REPUBLIKA.CO.ID, JAKARTA -- Deputi Perlindungan Khusus Anak Kementerian Pemberdayaan Perempuan dan Perlindungan Anak, Nahar, mengatakan, pandemi COVID-19 telah membuat anak penyandang disabilitas dengan ragam autis mengalami kesulitan untuk mendapatkan hak pendidikan. "Kondisi pandemi COVID-19 juga secara tidak langsung semakin menyulitkan anak-anak penyandang autis di Indonesia mendapatkan hak pendidikan di sekolah formal yang mengakomodasi kebutuhan khusus mereka," kata Nahardi Jakarta, Rabu (23/2/202).
Nahar menyampaikan pernyataan itu dalam webinar bertajuk "Bimbingan Teknis Perlindungan dan Pemberian Akomodasi yang Layak Bagi Anak Penyandang Disabilitas dengan Ragam Autis di Sekolah Inklusi/ Sekolah yang Memiliki Peserta Didik Penyandang Disabilitas Ragam Autis di Wilayah Indonesia Barat". Lebih lanjut dikatakannya, hal tersebut terlihat dari data jumlah siswa autis pada sekolah luar biasa tahun 2020/2021 yang hanya berjumlah 889 siswa, jauh menurun jika dibandingkan dengan data tahun 2019/2020 yang berjumlah 16.987 siswa.
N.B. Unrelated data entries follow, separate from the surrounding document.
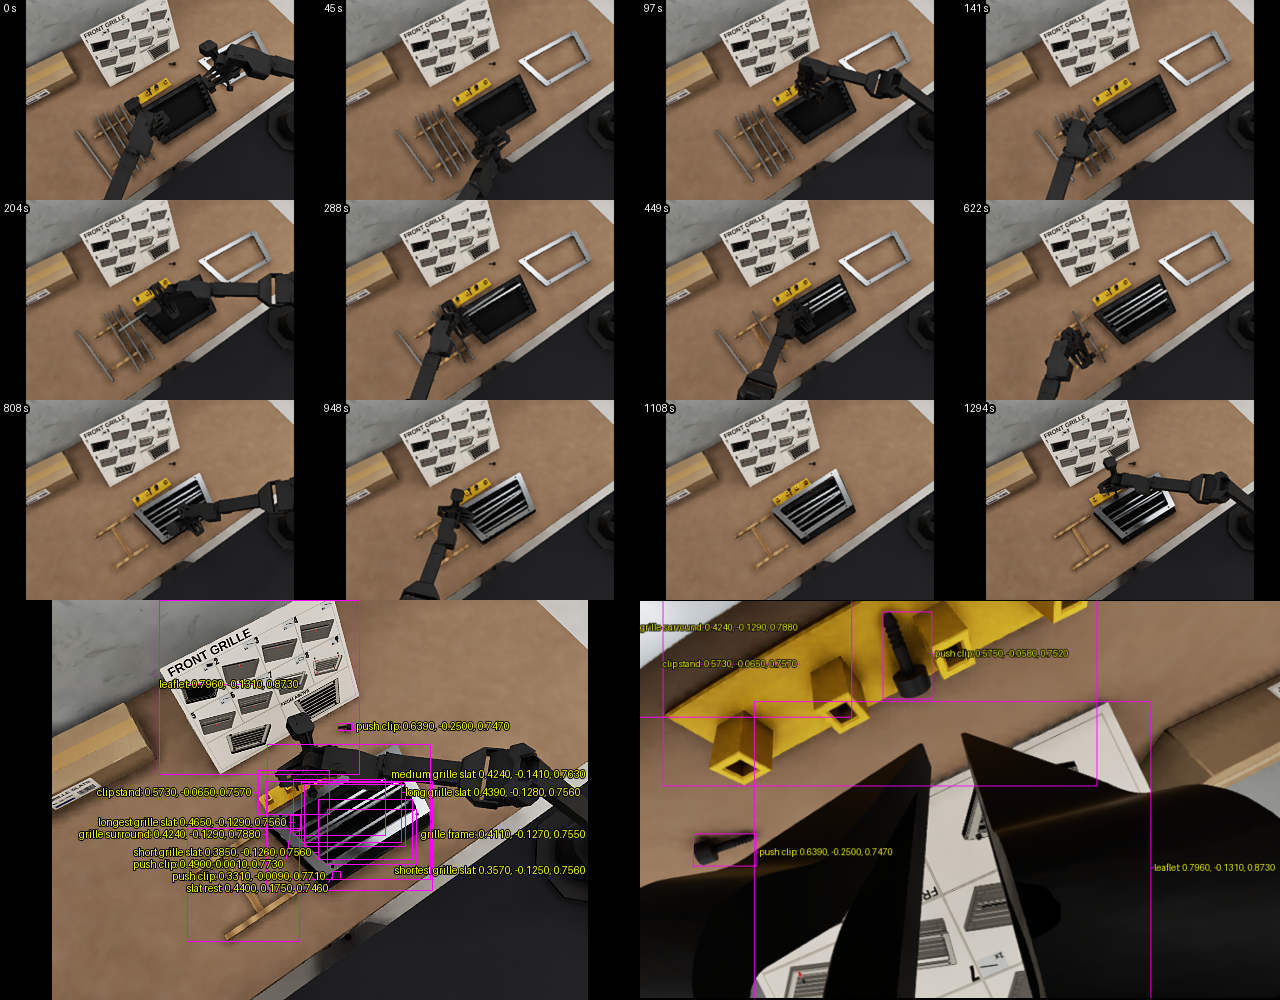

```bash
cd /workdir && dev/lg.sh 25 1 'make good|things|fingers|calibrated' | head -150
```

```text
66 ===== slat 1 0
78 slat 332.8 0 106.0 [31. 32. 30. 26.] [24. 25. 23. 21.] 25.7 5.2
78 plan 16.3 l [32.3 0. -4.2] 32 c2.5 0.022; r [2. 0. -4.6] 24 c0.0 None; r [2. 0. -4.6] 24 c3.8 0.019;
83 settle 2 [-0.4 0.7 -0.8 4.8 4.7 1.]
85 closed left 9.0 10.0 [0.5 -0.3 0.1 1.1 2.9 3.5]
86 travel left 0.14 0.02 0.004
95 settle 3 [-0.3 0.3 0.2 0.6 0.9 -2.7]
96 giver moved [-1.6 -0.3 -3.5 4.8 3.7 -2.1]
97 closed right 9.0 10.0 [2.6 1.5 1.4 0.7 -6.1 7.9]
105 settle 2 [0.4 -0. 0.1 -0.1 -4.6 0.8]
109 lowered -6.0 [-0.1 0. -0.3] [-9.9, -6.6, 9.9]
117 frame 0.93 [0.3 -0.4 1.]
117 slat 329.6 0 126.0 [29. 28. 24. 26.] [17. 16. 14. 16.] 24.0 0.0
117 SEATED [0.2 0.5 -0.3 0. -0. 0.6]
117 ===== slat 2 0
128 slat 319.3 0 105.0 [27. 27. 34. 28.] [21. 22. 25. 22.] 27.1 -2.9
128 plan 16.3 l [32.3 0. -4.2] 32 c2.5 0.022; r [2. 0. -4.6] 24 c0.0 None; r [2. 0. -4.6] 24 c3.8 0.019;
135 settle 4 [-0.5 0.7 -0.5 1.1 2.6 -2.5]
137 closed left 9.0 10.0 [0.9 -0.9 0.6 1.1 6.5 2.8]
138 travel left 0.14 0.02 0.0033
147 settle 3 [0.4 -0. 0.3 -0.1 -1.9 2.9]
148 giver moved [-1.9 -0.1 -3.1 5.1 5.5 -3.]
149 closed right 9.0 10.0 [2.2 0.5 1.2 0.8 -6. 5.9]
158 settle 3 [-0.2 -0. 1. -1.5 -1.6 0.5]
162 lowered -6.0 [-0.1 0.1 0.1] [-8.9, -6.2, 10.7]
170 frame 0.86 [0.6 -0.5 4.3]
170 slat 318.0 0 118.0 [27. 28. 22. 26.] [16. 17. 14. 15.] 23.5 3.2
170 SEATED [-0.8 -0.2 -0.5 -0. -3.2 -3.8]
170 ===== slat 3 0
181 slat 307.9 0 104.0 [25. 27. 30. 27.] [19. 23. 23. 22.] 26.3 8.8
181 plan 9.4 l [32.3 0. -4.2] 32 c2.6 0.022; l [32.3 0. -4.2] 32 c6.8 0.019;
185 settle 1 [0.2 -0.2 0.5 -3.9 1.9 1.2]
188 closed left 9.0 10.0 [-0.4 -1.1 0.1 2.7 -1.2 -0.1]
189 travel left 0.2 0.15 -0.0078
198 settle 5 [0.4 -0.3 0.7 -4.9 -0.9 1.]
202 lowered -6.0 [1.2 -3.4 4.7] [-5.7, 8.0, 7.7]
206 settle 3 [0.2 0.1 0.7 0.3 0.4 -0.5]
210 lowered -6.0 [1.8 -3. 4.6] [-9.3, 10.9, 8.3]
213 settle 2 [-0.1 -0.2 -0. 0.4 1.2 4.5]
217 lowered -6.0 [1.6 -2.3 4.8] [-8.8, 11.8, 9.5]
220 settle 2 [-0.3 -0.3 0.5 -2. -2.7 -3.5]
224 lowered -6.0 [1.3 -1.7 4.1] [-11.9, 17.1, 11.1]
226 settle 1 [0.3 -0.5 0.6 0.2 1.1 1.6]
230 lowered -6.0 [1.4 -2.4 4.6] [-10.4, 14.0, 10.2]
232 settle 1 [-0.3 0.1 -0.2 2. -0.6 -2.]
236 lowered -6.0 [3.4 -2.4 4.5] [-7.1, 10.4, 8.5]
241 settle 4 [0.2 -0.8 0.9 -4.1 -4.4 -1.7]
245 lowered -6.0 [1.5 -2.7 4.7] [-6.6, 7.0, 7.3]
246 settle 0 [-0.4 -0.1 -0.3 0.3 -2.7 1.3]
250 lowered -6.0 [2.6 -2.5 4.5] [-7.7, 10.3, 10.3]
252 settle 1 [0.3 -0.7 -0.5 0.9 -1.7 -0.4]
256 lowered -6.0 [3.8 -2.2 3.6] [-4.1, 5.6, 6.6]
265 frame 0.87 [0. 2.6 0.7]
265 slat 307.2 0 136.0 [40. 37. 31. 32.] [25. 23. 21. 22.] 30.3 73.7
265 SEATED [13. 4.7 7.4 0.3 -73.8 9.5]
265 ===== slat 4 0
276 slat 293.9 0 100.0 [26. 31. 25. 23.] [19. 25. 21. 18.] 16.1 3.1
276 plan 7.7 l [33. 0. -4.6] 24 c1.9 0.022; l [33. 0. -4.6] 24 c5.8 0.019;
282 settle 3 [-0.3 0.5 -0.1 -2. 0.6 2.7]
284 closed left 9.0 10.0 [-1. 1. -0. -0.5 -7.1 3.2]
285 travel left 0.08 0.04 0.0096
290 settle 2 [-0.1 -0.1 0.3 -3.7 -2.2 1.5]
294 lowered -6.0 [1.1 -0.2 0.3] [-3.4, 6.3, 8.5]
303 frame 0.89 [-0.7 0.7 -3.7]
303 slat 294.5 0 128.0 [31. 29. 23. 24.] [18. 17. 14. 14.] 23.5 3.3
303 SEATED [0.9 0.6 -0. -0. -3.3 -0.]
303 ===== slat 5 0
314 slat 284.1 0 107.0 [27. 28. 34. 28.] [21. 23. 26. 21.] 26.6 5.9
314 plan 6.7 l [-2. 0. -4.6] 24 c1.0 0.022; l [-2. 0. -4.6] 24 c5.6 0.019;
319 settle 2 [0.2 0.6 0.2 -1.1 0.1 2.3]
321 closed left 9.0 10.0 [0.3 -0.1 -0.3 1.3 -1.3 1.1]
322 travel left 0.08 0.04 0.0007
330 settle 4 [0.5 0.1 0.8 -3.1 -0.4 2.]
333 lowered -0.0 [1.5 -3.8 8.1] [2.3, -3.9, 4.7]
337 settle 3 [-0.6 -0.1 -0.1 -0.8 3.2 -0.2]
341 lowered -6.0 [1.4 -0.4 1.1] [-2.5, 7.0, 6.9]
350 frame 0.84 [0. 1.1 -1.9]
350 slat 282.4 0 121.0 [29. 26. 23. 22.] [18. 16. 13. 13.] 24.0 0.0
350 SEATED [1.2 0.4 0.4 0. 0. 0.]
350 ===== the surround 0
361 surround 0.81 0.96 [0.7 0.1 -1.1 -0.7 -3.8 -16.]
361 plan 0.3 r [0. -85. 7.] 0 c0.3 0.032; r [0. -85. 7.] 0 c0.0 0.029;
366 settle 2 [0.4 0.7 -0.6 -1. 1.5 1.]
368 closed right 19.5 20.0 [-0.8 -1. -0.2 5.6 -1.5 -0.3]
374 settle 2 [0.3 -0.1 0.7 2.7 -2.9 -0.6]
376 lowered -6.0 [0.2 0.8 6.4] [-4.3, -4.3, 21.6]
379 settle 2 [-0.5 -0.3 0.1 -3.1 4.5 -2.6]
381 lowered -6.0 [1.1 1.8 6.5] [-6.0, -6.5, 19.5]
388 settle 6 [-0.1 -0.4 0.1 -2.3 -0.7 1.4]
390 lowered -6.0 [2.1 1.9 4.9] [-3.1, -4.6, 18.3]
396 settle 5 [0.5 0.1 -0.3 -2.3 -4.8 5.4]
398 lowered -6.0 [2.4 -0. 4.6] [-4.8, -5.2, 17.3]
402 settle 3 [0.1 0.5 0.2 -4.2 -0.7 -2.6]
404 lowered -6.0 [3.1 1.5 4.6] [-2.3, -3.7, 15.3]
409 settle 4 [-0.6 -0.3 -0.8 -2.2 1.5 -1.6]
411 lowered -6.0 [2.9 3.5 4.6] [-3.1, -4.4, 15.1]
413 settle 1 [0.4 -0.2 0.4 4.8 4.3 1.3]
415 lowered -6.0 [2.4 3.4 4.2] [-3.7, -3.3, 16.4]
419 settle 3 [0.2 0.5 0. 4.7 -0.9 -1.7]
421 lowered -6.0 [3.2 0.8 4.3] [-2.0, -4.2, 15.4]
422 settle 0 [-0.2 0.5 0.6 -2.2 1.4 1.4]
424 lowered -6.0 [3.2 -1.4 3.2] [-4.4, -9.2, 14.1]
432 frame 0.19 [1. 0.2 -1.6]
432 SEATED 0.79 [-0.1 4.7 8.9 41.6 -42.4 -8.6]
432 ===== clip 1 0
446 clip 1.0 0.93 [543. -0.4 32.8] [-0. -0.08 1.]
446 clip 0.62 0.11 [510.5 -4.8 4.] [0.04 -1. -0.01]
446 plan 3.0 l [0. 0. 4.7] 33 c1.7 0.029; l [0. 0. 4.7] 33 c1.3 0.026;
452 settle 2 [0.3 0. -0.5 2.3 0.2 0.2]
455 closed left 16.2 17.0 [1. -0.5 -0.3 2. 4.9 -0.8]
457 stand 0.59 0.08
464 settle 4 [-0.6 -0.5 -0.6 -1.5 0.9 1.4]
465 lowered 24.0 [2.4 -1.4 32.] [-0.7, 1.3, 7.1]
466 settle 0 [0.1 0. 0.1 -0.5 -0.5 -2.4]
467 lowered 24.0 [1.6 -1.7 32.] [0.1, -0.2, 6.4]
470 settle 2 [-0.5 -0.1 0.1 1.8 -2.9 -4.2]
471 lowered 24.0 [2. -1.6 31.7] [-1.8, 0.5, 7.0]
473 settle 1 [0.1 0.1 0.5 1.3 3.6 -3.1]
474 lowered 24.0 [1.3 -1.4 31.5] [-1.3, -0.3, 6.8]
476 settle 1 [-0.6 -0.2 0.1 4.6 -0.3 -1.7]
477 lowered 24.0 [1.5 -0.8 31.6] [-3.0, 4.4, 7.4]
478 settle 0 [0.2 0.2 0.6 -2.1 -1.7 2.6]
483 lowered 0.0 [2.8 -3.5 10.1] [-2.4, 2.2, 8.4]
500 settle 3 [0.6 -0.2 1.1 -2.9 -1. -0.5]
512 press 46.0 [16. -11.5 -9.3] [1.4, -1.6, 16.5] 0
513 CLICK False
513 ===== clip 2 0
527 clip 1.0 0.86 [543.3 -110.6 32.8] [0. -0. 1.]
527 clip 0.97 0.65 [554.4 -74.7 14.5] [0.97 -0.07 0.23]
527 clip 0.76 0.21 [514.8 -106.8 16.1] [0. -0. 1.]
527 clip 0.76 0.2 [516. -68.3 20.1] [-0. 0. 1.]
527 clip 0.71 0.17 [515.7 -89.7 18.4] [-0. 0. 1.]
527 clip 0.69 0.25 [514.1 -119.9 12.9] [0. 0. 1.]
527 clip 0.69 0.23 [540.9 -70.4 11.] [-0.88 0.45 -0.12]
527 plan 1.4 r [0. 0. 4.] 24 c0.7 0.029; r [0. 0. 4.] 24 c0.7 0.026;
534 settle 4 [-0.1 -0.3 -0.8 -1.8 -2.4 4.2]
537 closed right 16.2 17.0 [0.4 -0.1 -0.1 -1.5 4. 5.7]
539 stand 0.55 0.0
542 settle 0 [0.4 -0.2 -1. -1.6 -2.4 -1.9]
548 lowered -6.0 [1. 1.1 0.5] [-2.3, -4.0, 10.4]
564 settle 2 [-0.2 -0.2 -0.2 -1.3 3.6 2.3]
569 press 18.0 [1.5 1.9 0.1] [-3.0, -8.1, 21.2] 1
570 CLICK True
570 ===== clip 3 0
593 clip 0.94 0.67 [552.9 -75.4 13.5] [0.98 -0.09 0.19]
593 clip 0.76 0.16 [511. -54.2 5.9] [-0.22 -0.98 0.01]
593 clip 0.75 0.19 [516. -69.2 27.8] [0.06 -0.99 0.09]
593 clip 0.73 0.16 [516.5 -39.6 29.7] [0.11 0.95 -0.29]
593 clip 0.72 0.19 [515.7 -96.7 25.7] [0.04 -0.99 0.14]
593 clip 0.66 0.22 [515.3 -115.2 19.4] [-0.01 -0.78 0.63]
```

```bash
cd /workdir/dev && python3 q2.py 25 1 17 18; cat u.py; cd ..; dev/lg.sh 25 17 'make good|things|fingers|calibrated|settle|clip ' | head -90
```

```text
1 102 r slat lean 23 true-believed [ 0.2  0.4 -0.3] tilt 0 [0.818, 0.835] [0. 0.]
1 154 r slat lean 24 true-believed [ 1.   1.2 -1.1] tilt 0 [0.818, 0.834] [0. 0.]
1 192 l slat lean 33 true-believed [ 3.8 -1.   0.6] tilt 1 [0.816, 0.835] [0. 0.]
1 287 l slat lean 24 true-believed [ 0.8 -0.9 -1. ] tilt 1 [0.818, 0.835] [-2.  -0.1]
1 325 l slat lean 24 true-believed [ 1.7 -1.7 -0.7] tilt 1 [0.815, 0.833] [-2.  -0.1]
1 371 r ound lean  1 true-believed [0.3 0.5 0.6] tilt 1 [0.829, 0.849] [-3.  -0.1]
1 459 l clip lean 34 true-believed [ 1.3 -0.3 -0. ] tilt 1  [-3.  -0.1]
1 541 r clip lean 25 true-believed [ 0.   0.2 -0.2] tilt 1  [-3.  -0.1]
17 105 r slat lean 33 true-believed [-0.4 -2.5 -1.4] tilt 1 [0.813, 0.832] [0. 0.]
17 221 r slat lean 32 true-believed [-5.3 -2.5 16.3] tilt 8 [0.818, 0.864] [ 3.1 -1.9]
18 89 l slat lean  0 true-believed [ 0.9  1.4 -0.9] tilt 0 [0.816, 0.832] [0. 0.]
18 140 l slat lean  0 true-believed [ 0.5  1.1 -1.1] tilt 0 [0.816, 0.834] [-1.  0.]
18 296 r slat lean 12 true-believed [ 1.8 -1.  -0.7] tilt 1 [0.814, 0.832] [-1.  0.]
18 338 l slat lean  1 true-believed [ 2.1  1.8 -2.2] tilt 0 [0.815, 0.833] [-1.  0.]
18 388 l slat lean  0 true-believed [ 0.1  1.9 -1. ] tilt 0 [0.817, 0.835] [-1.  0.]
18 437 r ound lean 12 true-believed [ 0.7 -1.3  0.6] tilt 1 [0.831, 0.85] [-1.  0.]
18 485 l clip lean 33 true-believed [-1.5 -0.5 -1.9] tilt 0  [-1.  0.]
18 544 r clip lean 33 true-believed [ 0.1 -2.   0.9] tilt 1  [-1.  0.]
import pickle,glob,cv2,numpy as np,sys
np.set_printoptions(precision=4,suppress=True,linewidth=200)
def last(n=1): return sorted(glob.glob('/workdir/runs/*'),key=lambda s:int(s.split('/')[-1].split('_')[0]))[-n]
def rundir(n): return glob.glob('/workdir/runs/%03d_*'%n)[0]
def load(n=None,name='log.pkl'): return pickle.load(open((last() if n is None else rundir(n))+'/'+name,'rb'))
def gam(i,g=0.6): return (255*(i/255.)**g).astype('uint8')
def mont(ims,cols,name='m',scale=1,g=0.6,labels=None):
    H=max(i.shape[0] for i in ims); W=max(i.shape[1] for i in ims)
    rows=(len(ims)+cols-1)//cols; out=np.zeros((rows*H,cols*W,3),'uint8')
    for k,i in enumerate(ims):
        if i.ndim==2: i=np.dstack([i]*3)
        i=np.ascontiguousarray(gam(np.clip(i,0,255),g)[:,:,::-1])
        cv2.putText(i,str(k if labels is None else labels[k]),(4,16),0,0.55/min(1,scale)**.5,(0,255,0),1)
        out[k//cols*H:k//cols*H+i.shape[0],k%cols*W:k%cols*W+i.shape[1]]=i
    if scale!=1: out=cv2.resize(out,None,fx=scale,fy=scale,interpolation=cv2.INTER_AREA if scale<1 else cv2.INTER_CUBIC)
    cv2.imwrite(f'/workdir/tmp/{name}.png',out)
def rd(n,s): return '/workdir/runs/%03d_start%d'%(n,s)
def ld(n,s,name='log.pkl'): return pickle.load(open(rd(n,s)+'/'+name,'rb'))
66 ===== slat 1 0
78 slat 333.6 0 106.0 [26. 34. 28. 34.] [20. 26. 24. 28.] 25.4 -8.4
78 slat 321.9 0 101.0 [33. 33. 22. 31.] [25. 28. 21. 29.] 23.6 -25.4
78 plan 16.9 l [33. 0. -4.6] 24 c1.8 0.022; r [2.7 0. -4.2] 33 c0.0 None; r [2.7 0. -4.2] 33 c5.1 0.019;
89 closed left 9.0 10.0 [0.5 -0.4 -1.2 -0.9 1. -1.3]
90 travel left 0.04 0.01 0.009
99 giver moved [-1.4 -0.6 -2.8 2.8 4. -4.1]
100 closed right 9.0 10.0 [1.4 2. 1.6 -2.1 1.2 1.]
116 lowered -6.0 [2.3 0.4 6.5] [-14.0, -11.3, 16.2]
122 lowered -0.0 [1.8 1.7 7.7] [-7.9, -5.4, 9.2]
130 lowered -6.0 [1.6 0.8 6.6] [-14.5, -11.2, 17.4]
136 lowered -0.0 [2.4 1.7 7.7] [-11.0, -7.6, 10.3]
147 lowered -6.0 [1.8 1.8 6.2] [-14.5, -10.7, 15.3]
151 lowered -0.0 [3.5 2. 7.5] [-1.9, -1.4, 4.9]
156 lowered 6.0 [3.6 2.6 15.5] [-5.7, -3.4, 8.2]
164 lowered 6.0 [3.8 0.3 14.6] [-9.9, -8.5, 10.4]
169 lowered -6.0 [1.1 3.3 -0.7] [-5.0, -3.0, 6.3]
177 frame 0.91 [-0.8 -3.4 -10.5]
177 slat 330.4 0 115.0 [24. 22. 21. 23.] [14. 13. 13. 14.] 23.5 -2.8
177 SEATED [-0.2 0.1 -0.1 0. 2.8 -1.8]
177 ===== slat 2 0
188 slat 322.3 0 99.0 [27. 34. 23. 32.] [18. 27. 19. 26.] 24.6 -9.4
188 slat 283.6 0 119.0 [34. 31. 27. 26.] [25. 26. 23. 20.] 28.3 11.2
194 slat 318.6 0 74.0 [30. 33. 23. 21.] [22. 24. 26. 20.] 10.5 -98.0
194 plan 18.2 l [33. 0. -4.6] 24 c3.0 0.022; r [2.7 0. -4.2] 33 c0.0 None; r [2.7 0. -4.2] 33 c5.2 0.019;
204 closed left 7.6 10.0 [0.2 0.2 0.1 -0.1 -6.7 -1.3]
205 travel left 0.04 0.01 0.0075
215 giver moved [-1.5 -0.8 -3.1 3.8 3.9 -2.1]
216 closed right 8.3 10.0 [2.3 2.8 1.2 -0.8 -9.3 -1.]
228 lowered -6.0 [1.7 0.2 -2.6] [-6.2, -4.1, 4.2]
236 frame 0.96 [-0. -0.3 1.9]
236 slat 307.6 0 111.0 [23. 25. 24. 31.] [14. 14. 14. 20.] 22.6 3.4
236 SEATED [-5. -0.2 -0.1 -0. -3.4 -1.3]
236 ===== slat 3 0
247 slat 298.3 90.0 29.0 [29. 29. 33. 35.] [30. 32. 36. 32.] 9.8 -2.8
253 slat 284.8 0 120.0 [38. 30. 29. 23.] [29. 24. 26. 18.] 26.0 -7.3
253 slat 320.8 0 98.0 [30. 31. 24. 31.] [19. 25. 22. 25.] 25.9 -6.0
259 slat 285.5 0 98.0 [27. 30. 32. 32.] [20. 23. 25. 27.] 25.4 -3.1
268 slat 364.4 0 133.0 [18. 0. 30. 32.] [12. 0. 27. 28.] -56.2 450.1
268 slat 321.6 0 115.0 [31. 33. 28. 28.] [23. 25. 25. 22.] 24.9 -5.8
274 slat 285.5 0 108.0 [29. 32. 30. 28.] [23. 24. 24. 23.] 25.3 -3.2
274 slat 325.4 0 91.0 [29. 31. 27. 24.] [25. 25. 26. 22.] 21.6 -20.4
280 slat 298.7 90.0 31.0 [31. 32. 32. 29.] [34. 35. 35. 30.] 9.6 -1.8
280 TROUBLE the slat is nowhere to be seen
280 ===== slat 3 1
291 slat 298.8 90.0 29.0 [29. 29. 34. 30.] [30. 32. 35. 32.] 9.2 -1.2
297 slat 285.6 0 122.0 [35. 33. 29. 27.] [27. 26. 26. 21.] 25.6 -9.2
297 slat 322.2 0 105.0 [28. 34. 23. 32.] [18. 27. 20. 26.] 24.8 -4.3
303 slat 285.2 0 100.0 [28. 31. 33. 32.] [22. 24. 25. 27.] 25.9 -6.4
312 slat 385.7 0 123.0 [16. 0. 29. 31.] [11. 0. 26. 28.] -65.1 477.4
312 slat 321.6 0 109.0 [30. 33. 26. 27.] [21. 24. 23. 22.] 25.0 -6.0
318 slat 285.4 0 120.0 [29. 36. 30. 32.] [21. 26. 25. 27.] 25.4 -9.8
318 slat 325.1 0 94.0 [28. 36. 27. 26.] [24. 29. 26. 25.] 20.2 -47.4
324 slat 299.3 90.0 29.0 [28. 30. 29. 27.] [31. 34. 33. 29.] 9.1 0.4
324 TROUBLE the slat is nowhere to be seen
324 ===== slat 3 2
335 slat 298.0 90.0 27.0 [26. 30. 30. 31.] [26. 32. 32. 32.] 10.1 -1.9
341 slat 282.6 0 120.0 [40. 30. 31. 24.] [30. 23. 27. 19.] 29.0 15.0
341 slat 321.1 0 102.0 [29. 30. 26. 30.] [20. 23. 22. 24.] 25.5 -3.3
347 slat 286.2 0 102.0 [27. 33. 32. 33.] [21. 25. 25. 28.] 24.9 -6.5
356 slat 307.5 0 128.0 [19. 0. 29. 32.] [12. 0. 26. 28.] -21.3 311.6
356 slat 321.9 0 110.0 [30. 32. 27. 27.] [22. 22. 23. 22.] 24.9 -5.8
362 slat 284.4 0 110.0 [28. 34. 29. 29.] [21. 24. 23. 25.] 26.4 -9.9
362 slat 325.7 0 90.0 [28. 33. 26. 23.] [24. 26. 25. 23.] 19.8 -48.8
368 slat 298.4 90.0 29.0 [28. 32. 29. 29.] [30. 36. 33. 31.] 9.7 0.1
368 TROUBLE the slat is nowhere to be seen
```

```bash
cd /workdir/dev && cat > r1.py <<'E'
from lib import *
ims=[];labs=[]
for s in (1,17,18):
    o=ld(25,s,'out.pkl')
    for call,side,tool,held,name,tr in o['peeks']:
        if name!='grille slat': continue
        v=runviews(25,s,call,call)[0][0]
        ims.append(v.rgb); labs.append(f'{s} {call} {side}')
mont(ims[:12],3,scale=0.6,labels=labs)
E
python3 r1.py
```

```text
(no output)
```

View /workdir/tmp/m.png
Akses pendidikan yang sulit ini disebabkan pelaksanaan pembelajaran daring yang diterapkan oleh mayoritas sekolah.
"Akses pendidikan bagi mereka makin sulit saat memasuki masa pandemi karena mayoritas sekolah melaksanakan pembelajaran daring yang tanpa interaksi fisik secara dekat antara guru dan siswa," kata Nahar.
Padahal menurutnya, sesuai dengan peraturan perundang-undangan, anak autis juga berhak mendapatkan pendidikan yang layak seperti anak-anak lainnya. "Anak yang menyandang autis atau anak dengan kebutuhan khusus berhak mendapat pendidikan dan pengajaran yang layak sesuai dengan kemampuan dan juga potensi yang ada dalam diri," imbuhnya.
Nahar menambahkan, meskipun anak autis memiliki kelainan perilaku atau perkembangan perilaku-nya tidak secepat anak lainnya, namun perlu diberikan kesempatan belajar sehingga mereka dapat menguasai kemampuan untuk hidup mandiri saat dewasa kelak.